Thursday, February 1, 2018

Why I Don't Love Myself - A Treatise on Self-loathing

I don't love myself. I don't know that I ever have. Why, my therapist asked? Hmmm. That's not an easy question to answer. Not because I don't know, but because I know that I should love myself. I hate it that the sexual abuse I experienced as a child and the rape at age 18 turned me into an eating machine. First my body was violated by others and then it is violated by myself as I continue to store fat to protect me from being hurt again. I'm in a constant battle with my body, losing 20 pounds and then regaining it when someone comments on my weight loss.
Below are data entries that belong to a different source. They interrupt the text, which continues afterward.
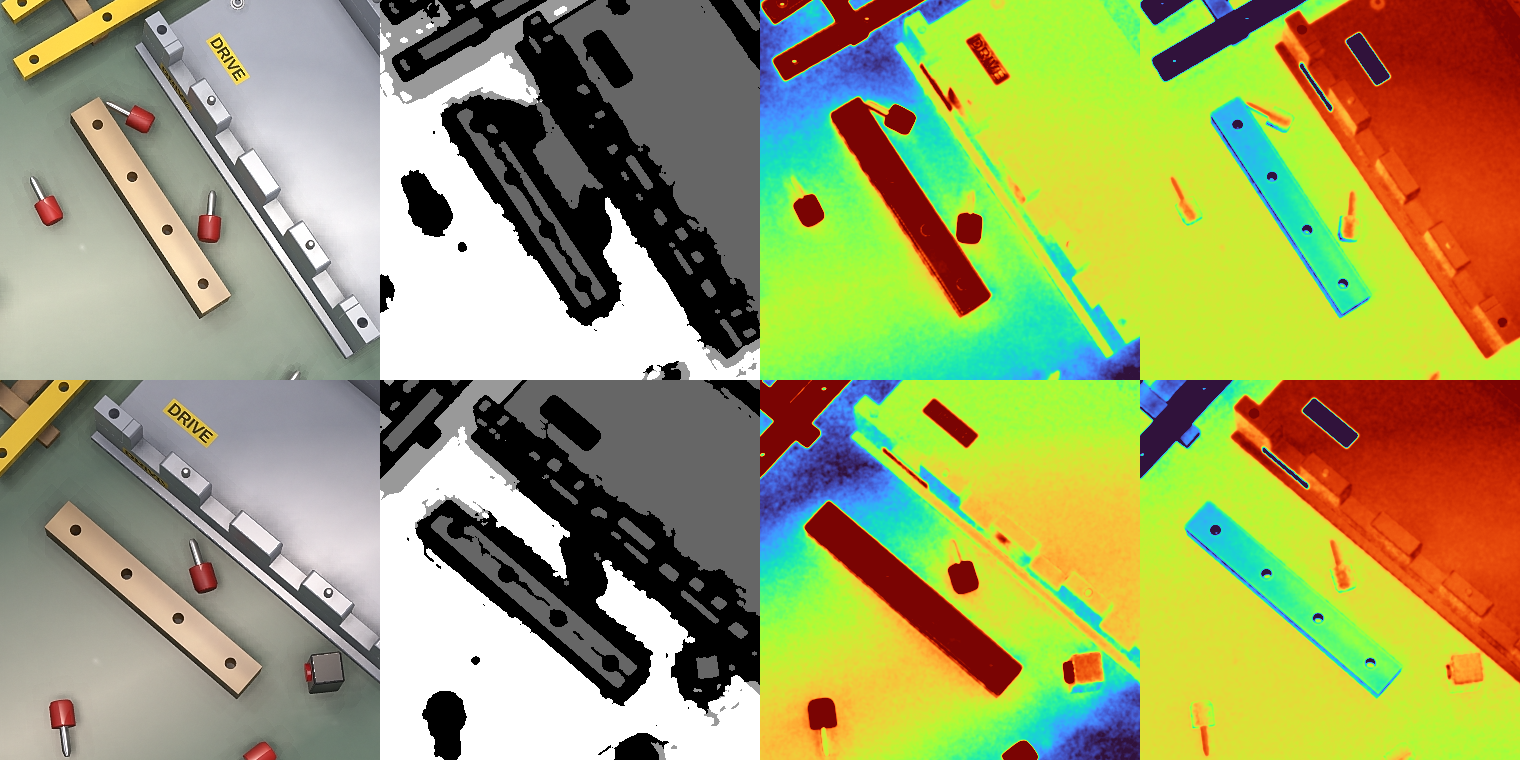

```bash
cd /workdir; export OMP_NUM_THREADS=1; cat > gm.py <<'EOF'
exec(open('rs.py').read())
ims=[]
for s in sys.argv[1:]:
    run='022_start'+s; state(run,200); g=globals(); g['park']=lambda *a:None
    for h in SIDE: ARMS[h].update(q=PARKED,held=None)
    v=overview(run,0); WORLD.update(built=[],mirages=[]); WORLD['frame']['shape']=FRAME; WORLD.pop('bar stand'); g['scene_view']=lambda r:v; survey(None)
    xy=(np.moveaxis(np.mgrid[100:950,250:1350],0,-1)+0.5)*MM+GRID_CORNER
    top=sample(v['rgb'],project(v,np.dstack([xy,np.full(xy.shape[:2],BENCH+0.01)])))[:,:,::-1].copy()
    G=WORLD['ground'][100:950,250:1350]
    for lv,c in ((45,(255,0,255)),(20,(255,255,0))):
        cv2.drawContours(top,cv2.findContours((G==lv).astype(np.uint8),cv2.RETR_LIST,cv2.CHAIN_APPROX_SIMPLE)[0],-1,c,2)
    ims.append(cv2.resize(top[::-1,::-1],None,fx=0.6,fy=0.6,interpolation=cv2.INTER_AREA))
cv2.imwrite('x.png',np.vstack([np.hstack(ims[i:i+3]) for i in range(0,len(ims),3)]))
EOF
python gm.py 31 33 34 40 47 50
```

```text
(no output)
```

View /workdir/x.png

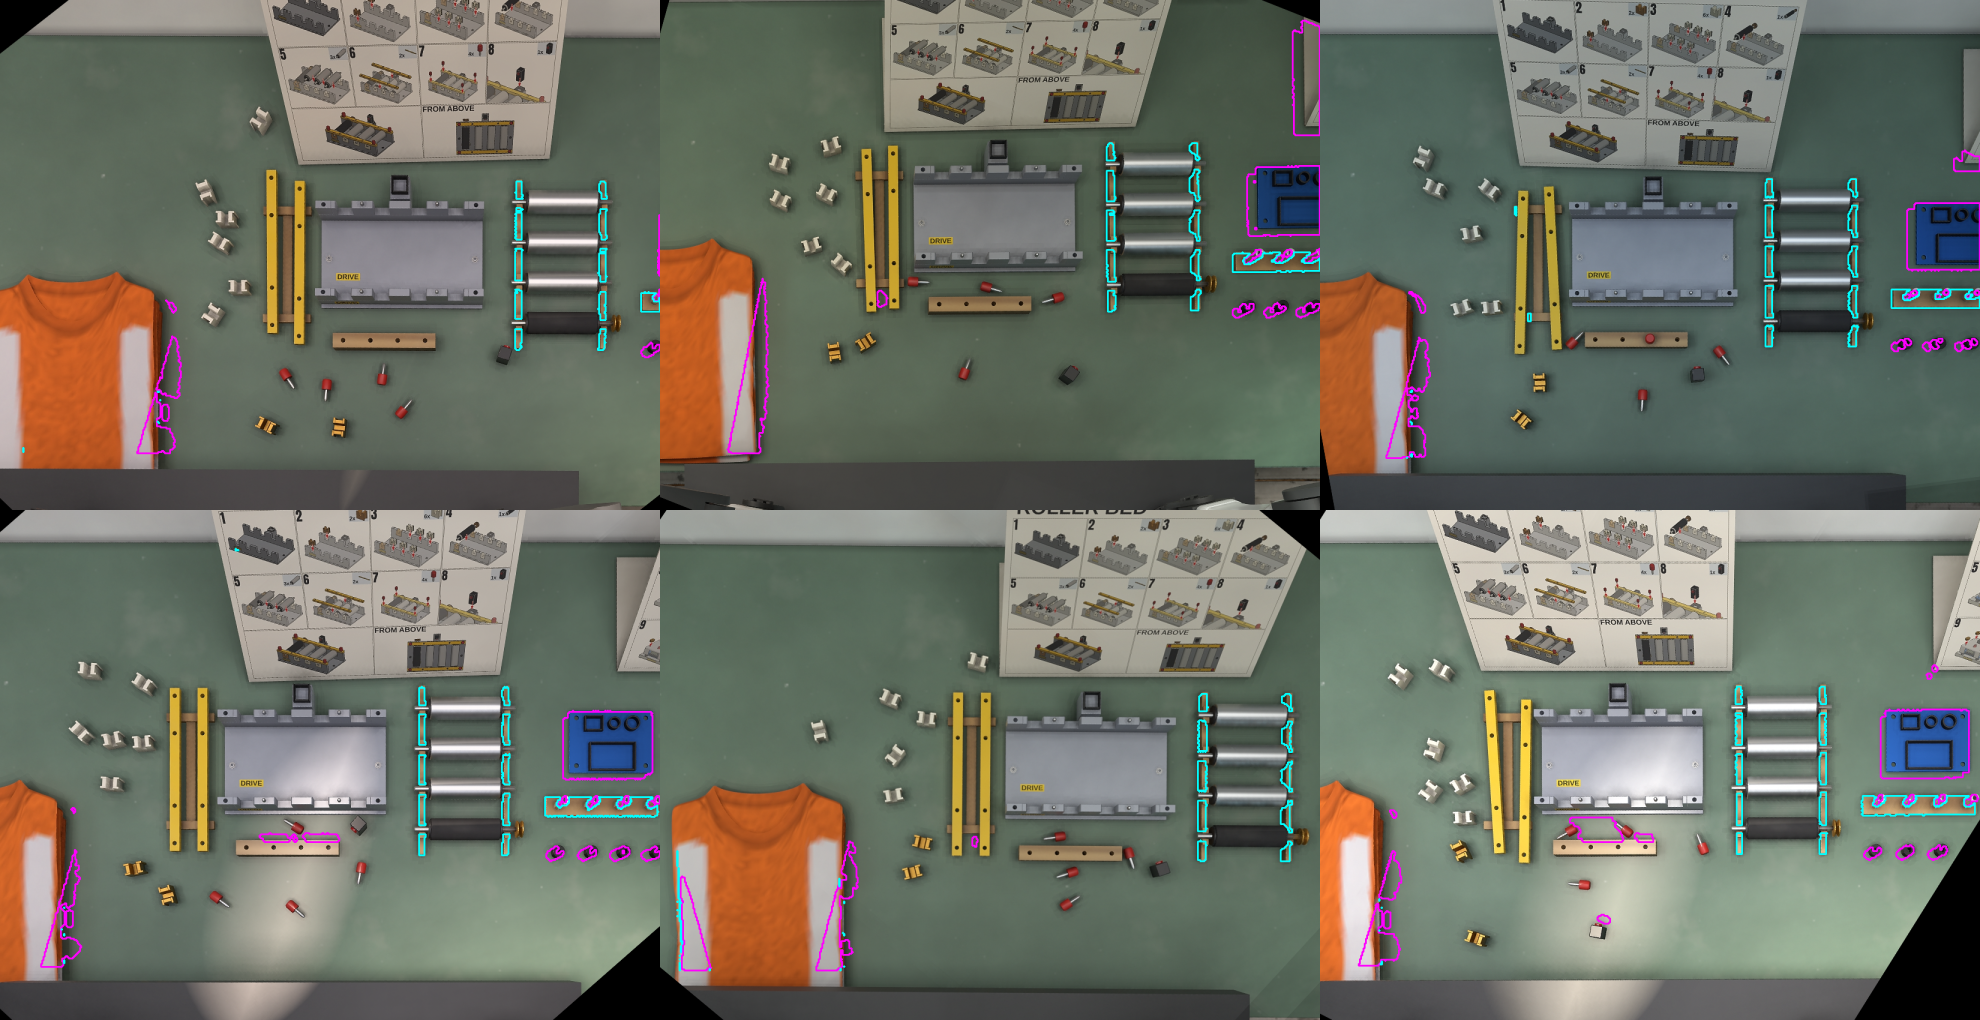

My fat forms a shield around me but that leaves me feeling horribly alone. I fail to appreciate all that my body does for me because I'm caught up in how ugly I look in the mirror. There is nothing pretty about 402 pounds. And I'm tired of hearing that I have such a pretty face because that "but" packs a real punch. So I eat a whole box of Girl Scout cookies while pretending that I'm eating celery and hating the fact that I am so weak willed.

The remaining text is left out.